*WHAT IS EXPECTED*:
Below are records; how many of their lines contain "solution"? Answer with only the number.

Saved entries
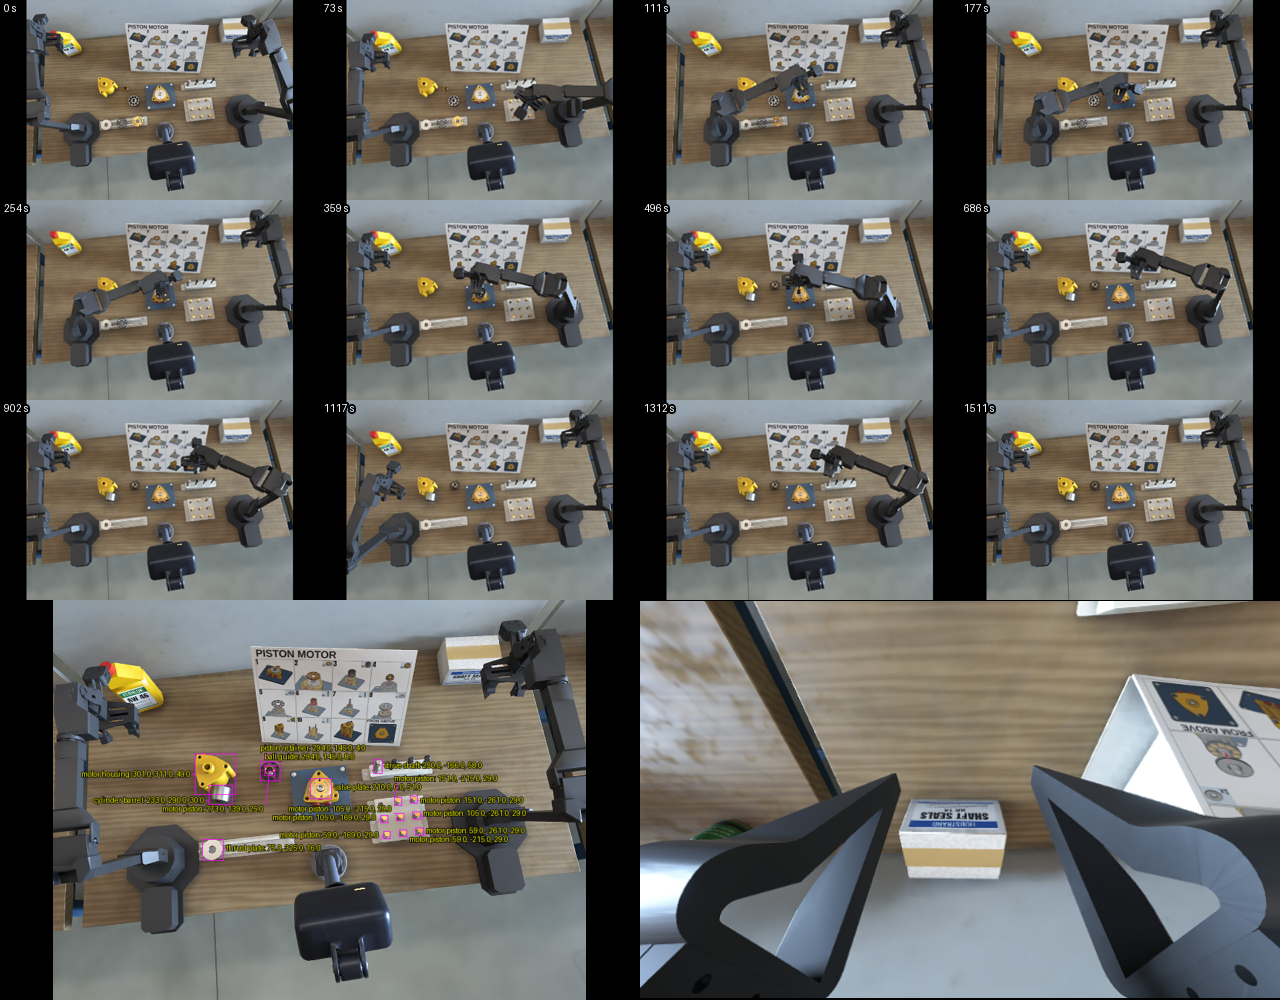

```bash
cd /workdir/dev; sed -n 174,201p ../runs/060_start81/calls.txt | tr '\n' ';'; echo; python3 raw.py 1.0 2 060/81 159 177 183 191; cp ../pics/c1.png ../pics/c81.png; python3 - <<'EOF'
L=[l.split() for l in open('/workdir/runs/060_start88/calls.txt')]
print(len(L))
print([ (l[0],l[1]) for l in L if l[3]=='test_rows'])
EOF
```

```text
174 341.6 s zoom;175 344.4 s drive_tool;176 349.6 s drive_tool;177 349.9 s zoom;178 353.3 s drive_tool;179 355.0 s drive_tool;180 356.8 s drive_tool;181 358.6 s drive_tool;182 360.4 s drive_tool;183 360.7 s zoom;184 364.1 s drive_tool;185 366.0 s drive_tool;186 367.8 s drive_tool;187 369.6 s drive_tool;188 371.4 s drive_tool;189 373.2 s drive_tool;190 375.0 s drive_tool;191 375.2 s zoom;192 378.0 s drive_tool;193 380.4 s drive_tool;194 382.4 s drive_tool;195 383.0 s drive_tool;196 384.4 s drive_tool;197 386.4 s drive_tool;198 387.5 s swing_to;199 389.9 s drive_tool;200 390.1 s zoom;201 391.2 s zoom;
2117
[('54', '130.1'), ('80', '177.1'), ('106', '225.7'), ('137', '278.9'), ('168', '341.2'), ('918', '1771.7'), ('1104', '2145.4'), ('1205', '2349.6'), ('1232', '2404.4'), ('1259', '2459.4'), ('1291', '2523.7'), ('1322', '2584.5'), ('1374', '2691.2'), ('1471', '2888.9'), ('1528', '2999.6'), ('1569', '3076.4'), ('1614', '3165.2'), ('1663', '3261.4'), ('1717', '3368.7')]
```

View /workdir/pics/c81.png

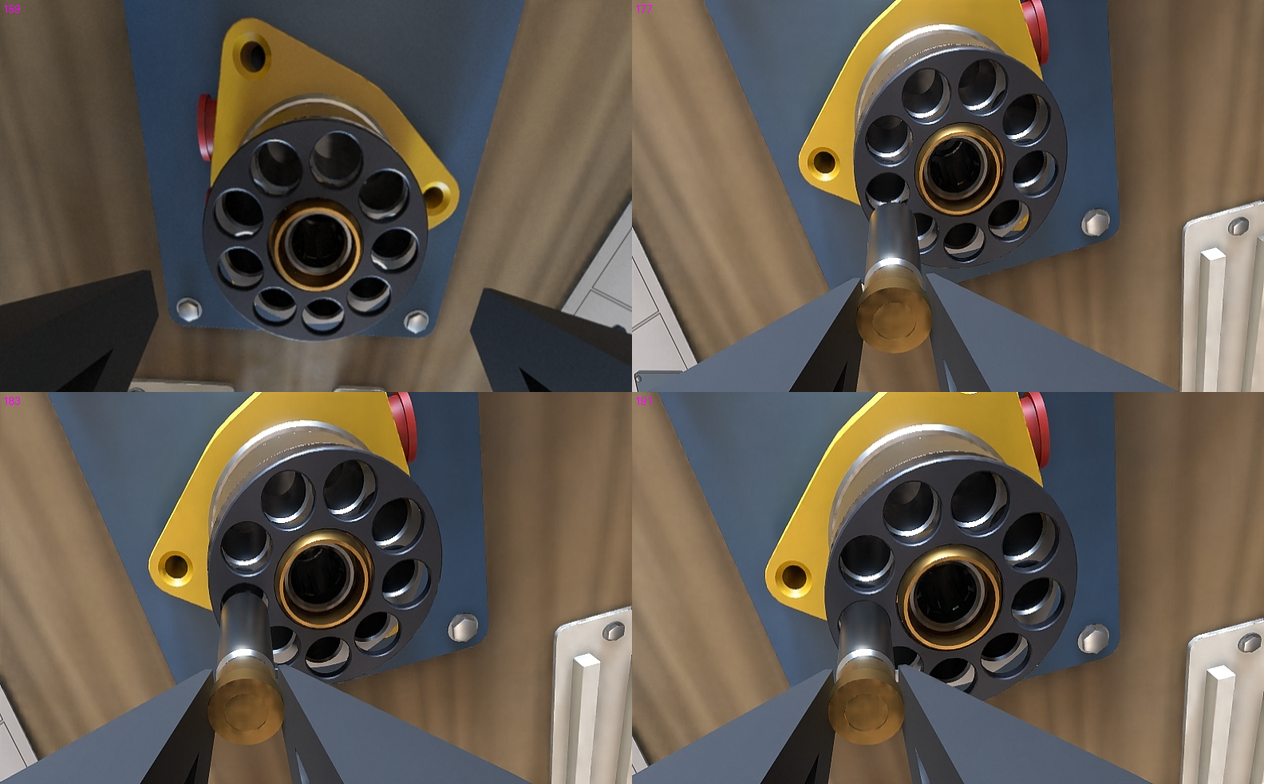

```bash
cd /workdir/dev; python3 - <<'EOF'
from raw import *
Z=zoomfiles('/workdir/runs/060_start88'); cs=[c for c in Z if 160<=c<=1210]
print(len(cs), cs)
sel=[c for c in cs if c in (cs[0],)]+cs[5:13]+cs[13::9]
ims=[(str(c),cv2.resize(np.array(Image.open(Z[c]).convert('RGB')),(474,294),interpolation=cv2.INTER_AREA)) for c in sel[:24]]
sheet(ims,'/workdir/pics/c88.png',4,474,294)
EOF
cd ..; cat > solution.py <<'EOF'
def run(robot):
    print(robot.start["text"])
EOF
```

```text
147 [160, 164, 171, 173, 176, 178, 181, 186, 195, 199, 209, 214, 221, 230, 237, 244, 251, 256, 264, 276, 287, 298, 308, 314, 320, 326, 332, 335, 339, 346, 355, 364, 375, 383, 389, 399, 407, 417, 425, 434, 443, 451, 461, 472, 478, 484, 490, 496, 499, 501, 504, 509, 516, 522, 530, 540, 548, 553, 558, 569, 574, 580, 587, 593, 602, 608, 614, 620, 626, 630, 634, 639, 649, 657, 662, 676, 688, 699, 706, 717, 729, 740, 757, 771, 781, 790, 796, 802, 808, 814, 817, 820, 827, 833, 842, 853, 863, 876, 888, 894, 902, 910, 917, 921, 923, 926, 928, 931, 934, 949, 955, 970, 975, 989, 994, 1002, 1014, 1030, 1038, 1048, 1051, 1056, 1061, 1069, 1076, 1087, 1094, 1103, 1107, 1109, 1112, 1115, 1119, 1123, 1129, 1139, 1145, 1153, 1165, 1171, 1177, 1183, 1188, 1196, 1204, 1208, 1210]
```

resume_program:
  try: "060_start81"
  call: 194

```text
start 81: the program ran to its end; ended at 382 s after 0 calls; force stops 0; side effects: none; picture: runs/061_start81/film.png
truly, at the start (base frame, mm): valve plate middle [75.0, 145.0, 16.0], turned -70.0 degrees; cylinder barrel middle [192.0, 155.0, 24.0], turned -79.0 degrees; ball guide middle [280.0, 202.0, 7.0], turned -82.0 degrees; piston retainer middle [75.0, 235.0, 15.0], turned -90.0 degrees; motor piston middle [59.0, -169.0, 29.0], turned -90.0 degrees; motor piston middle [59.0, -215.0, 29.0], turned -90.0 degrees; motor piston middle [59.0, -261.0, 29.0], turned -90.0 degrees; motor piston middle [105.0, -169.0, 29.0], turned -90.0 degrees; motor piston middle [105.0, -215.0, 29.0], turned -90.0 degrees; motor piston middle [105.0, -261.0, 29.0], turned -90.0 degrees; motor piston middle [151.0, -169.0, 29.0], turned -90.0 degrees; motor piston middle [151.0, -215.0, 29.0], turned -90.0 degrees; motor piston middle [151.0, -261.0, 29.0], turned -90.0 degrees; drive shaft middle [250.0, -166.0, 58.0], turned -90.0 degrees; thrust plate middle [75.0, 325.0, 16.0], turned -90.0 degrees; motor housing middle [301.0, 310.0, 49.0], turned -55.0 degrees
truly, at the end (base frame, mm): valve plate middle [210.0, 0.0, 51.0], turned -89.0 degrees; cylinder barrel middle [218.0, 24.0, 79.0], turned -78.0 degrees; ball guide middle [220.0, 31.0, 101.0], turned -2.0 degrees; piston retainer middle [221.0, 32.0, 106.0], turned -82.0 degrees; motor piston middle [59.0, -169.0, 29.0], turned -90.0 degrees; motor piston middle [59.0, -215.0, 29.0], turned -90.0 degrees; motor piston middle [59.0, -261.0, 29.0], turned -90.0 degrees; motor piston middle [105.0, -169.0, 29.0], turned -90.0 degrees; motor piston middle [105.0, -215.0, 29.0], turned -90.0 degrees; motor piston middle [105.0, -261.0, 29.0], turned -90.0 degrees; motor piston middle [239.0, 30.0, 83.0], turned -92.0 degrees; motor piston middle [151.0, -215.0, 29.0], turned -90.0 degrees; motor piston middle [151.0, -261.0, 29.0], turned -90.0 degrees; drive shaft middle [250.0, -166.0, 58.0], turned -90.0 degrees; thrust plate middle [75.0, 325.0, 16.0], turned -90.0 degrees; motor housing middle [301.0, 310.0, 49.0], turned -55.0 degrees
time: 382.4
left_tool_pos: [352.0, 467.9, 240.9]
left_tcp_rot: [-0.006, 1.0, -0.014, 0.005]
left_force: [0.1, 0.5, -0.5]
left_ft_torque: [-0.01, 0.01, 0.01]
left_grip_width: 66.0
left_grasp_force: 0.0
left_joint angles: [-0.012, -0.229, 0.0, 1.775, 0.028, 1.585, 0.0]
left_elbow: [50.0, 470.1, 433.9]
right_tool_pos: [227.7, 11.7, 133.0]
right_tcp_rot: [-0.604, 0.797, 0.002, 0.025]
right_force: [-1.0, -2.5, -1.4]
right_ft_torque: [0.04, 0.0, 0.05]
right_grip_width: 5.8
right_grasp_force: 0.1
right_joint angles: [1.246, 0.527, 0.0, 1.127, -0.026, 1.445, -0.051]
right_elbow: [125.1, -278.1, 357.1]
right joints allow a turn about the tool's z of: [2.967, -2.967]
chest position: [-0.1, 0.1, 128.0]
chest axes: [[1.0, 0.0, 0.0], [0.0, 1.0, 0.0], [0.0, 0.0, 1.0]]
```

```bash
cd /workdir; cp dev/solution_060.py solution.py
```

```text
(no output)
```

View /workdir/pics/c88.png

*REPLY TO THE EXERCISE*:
2